Сколько же сделали за столетия евреи для той же Германии! Или евреи СССР, создававшие его промышленность и вооружение в первые пятилетки и упершиеся, в конце концов, в 1949 год.
Или дикая история евреев Хеврона.
Когда погромщики пришли убивать еврея-аптекаря, они точно знали, как заставить его открыть для них двери: они попросили медицинской помощи, знали, что не откажет, что есть у него вот это человеческое, чего они сами лишены. И даже понимая на девяносто процентов, что его сейчас будут убивать, зная, что могут сделать с его женой и дочерью, он не мог не подчиниться: а вдруг правда человек умирает и нужна его помощь. А потом, все-таки жизнь с этими людьми прожил, сколько добра им сделал. Не может быть. Оказалось – может.
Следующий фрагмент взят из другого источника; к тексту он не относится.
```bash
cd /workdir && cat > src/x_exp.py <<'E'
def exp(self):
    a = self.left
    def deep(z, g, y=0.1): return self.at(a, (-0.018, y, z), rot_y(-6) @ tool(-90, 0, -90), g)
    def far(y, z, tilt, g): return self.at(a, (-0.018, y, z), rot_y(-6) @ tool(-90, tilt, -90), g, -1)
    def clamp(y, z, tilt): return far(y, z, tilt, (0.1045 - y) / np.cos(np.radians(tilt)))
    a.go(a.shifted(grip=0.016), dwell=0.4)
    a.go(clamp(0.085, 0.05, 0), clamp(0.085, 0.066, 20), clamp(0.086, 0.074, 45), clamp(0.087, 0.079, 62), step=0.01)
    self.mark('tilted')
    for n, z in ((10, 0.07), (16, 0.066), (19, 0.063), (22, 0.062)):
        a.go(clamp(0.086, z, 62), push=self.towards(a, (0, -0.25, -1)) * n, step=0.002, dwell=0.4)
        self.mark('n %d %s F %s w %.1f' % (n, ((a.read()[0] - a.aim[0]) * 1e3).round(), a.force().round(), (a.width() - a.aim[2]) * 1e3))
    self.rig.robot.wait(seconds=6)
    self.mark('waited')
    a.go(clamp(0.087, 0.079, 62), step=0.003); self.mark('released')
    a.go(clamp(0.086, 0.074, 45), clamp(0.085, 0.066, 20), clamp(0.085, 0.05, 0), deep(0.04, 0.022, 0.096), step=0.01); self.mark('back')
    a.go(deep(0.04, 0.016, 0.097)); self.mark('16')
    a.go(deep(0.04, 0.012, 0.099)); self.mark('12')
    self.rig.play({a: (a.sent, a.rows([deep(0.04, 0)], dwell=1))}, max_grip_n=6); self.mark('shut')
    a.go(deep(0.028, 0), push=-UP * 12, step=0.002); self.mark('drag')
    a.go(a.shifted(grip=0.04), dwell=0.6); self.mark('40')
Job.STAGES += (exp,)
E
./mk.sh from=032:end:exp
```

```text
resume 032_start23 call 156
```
Нет, были арабы, которые прятали у себя евреев, – арабы, которые были людьми. Но получается, что лучше бы их и не было. Тогда не оставалось бы ложных надежд. Тогда бы точно знали, что для всего мира они не люди, а «евреи». И твердое знание этого помогло бы спастись.
А так, чуть ли не вся Европа, кроме болгар и датчан, сдала своих евреев Гитлеру.
Но как в это поверить? Да это невозможно. Невозможно моему другу, одному из лучших умов Москвы, которого в свое время близко не подпускала к себе философская и филологическая Москва. Ему бы в свое время – в Израиль. Ну а тут чисто человеческое: а с какой стати? Почему уезжать должен я, родившийся здесь, выросший здесь, родителей здесь похоронивший, а не они? Или я соглашаюсь, что здесь я вообще не человек?
Ну и в итоге, кем должны на самом деле чувствовать себя наши репатрианты в Израиле? Победителями? Или согласившимися на принятие того, что жить им можно только здесь и больше нигде? Что они «евреи»?
Из рядов восточная музыка. Не сразу понять, еврейская или арабская. Для меня грань почти неразличима.
Прошлогоднее ощущение от синагоги в Тель-Авиве на улице Алленби в Йом-Кипур: передо мной спины и плечи мужчин в полосатых одеждах, вокруг суровые смуглые лица, могучие руки. Восточные мужчины, от которых вдруг дохнуло пустыней с кострами, верблюдами, лошадьми – ветхозаветным, изначальным, могучим. Я присутствовал при древнем действе, и эти люди были древними. Пастухами, воинами, строителями. Мужчинами в изначальном смысле слова.
10.20. Солнце уже печет. Но разгрузка товара продолжается.
11.20 (у Стены Плача)
И в мыслях такого не было. Вышел почти наугад из лабиринта еврейских кварталов Старого Города на площадку, которая над площадью перед Стеной Плача. Изготовился для переживаний, и тут зазвонил мобильник. Ира Гробман.
– Ты где?
Я сказал гордо:
– Стою, смотрю на Стену Плача.
– А записку приготовил?
– Ну так вроде мне как нееврею не полагается.
– Бог един! – строго сказала мне Ира.
Вот уж от кого я не ожидал. Я устыдился – чего это ты во всем такой замордованный, сам же сто раз говорил, что бог един. И вообще, чегой-то ты слишком гордый стал. И ведь не гордость это, – гордыня.
И, отговоривши по телефону, спустился вниз, вырвал листок из этой вот книжечки, в которой пишу, вписал главную свою просьбу и добавил еще две попутные. Свернул в трубочку и двинулся. Белую бумажную кипу из корзины взял, на седую свою хохляцкую голову надел, к Стене подошел, руку к ней прислонил. И в этот момент снова мобильник.